Patients with early-stage HER2-positive breast cancer should be treated with neoadjuvant therapy to help predict how they will respond to ado-trastuzumab emtansine (T-DM1; Kadcyla) in the adjuvant setting, according to Ian E. Krop, MD, PhD, who added that although residual disease may serve as a potential predictive biomarker for response to this approach, the hunt for effective molecular biomarkers continues.
Data from the phase 3 KATHERINE trial (NCT01772472) showed that adjuvant T-DM1 reduced the risk of invasive disease recurrence or death by 50% compared with trastuzumab (Herceptin) in patients with early-stage HER2-positive breast cancer (hazard ratio, 0.50; 95% CI, 0.39-0.64; P < .0001). The 3-year invasive disease-free survival rate was 88.3% with T-DM1 vs 77.0% with trastuzumab, which translated to an 11.3% absolute improvement. These data led to the May 2019 FDA approval of T-DM1.

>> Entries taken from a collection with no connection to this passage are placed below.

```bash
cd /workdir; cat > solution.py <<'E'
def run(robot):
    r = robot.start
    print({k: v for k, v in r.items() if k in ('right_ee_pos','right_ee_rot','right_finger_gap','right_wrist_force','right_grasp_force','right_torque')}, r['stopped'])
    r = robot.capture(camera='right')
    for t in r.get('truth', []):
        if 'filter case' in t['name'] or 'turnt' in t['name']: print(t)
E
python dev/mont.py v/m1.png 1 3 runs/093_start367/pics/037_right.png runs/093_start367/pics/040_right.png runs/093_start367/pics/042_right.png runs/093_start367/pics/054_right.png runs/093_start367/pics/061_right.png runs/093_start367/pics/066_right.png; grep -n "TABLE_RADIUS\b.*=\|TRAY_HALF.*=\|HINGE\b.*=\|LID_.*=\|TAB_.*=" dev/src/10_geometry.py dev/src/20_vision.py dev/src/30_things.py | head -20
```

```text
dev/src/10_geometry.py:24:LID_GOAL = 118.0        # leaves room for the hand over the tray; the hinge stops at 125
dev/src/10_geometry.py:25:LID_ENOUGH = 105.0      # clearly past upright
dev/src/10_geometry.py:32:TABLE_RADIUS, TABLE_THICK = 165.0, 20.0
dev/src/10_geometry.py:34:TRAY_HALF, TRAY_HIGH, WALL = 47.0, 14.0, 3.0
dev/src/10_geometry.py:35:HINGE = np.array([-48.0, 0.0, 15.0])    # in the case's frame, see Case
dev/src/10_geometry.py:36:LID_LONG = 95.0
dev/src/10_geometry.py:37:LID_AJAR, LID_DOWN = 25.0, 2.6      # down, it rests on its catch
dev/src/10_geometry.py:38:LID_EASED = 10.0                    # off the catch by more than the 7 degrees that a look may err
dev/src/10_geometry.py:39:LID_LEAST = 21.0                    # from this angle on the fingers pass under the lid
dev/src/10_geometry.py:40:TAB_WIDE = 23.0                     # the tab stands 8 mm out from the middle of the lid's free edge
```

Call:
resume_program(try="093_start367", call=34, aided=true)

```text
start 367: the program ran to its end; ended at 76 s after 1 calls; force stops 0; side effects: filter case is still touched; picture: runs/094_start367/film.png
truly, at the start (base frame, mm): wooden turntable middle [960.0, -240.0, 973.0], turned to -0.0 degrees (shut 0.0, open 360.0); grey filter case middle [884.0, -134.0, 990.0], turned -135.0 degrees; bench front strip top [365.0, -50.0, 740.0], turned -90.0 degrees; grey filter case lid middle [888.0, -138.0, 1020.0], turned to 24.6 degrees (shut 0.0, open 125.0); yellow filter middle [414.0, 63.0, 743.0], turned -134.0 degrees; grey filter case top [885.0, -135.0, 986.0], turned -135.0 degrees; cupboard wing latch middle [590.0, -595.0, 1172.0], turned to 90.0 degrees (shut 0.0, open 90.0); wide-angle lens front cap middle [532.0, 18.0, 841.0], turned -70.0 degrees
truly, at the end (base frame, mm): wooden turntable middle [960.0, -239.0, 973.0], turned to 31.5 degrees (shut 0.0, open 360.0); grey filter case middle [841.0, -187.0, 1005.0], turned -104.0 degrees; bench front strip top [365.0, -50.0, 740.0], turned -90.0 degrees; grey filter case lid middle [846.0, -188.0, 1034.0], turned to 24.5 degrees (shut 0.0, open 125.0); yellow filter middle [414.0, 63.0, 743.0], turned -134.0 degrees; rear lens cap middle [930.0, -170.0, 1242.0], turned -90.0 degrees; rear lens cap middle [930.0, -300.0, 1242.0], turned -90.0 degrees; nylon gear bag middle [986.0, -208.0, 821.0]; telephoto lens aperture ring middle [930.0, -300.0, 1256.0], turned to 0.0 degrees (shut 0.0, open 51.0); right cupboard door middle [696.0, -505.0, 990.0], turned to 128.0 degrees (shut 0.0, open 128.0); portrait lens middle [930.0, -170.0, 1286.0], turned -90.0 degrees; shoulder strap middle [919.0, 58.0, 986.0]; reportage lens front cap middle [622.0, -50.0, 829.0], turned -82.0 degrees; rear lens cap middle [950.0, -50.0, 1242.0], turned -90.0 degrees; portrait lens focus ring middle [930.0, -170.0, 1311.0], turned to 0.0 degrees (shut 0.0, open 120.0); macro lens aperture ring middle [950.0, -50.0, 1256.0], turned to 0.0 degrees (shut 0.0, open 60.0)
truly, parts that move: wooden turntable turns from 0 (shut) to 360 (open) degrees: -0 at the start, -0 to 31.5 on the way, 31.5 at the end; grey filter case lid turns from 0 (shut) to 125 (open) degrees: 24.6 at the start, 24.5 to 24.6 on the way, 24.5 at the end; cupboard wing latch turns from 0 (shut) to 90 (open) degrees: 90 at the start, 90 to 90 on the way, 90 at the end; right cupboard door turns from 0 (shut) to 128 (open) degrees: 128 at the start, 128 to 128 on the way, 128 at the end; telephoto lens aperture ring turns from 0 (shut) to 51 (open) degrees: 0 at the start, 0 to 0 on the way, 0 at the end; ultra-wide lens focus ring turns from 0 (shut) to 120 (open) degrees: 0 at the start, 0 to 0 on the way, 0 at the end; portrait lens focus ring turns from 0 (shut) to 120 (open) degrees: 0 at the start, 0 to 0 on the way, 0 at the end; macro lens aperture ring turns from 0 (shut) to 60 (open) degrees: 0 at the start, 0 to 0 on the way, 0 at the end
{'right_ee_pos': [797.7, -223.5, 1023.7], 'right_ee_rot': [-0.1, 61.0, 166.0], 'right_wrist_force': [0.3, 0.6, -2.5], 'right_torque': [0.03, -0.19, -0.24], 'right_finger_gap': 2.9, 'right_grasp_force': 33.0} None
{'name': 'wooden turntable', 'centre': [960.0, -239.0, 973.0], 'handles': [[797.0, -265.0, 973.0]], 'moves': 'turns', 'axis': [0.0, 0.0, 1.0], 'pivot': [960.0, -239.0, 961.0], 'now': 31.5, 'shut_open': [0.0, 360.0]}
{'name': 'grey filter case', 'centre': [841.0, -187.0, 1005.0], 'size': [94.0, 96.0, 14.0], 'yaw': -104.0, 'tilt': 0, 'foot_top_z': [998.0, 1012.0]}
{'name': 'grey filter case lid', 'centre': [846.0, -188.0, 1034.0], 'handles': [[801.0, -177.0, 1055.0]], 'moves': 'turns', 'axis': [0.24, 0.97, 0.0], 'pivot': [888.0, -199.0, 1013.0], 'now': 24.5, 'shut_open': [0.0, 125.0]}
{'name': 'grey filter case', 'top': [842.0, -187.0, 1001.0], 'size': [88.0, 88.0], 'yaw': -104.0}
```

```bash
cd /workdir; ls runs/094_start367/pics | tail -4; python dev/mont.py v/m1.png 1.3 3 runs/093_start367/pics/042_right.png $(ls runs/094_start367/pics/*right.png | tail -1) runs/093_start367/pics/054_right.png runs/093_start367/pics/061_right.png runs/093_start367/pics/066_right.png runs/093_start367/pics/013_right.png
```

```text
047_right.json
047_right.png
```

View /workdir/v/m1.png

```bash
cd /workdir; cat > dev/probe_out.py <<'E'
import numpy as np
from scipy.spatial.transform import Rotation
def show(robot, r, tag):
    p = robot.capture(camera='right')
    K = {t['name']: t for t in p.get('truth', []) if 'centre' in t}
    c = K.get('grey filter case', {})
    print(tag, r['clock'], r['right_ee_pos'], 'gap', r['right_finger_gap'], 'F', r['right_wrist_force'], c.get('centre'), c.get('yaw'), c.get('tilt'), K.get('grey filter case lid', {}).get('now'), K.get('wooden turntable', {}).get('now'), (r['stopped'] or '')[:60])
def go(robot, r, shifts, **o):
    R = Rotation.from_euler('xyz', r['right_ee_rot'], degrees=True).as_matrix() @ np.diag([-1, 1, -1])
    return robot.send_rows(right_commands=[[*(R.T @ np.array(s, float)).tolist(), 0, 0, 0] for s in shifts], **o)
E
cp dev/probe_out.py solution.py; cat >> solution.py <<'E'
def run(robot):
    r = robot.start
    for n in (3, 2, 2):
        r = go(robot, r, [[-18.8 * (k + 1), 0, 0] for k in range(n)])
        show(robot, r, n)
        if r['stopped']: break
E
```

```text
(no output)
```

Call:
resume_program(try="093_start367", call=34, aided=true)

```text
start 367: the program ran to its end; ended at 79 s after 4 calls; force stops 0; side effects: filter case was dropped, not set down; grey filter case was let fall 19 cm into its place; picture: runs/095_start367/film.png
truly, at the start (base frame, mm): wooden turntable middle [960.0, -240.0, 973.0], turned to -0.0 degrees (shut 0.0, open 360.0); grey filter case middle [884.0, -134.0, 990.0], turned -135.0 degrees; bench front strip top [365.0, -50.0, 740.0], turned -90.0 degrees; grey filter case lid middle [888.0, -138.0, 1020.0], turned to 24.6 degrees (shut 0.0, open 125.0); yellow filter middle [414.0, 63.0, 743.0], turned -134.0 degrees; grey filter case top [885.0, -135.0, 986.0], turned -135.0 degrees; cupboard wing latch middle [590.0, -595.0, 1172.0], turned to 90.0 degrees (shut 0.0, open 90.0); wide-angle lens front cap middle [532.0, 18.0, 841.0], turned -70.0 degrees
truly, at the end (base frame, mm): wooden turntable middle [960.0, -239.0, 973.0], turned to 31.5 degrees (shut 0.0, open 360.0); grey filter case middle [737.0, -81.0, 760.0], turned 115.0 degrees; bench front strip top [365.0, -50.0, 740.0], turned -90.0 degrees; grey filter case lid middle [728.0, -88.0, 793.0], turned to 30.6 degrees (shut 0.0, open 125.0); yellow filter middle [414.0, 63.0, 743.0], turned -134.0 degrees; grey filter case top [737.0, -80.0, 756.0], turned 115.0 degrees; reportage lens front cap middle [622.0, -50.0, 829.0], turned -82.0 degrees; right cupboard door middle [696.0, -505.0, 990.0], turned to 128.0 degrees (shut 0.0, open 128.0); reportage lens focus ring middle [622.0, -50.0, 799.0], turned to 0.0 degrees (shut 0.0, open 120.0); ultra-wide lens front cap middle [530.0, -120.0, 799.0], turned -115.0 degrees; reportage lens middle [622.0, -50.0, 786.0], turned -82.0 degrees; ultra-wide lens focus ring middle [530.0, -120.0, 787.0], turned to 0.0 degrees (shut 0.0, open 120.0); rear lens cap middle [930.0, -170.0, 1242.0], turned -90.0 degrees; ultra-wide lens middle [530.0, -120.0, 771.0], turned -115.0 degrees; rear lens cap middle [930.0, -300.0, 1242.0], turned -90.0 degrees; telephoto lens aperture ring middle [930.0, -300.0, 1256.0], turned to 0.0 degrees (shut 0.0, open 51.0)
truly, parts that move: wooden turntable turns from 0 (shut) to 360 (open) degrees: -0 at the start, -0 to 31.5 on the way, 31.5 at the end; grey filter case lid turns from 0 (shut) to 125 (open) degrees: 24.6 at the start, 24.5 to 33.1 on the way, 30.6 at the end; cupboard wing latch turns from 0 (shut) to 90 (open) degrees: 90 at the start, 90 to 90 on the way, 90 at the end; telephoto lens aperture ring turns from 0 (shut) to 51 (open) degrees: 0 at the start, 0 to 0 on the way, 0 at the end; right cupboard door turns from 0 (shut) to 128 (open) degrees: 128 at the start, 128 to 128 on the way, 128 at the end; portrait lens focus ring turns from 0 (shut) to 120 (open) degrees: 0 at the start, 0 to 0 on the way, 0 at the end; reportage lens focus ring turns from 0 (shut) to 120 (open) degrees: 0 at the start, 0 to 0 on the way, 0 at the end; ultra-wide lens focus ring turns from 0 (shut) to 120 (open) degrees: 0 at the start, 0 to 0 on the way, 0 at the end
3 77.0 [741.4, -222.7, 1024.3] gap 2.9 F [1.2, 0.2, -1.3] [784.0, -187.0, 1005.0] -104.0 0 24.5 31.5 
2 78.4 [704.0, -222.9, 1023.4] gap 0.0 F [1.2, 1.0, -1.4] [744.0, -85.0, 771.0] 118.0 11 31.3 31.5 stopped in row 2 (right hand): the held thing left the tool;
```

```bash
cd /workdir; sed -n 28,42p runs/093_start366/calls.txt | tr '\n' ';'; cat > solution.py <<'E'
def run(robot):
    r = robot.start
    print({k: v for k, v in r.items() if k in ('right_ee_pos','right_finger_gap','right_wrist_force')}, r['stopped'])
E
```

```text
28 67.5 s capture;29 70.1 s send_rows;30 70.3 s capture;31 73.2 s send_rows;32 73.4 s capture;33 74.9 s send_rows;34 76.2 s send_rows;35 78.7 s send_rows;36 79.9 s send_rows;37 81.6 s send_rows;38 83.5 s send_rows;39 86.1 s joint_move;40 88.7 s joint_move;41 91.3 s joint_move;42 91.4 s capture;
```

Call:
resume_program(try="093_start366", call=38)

“Up until KATHERINE, we knew from a number of prior neoadjuvant trials that failure to achieve a pathologic complete response was associated with worse outcomes; however, we didn't know what to do about it,” Krop, an associate professor of medicine at Harvard Medical School, who is also the associate chief in the Division of Breast Oncology at Susan F. Smith Center for Women's Cancers, emphasized. “These data have provided us with a clear approach that will improve outcomes versus just continuing treatment with trastuzumab, which is what we used to do. Now, we have a clear biomarker that guides therapy and can substantially improve patient outcomes, which was much needed.”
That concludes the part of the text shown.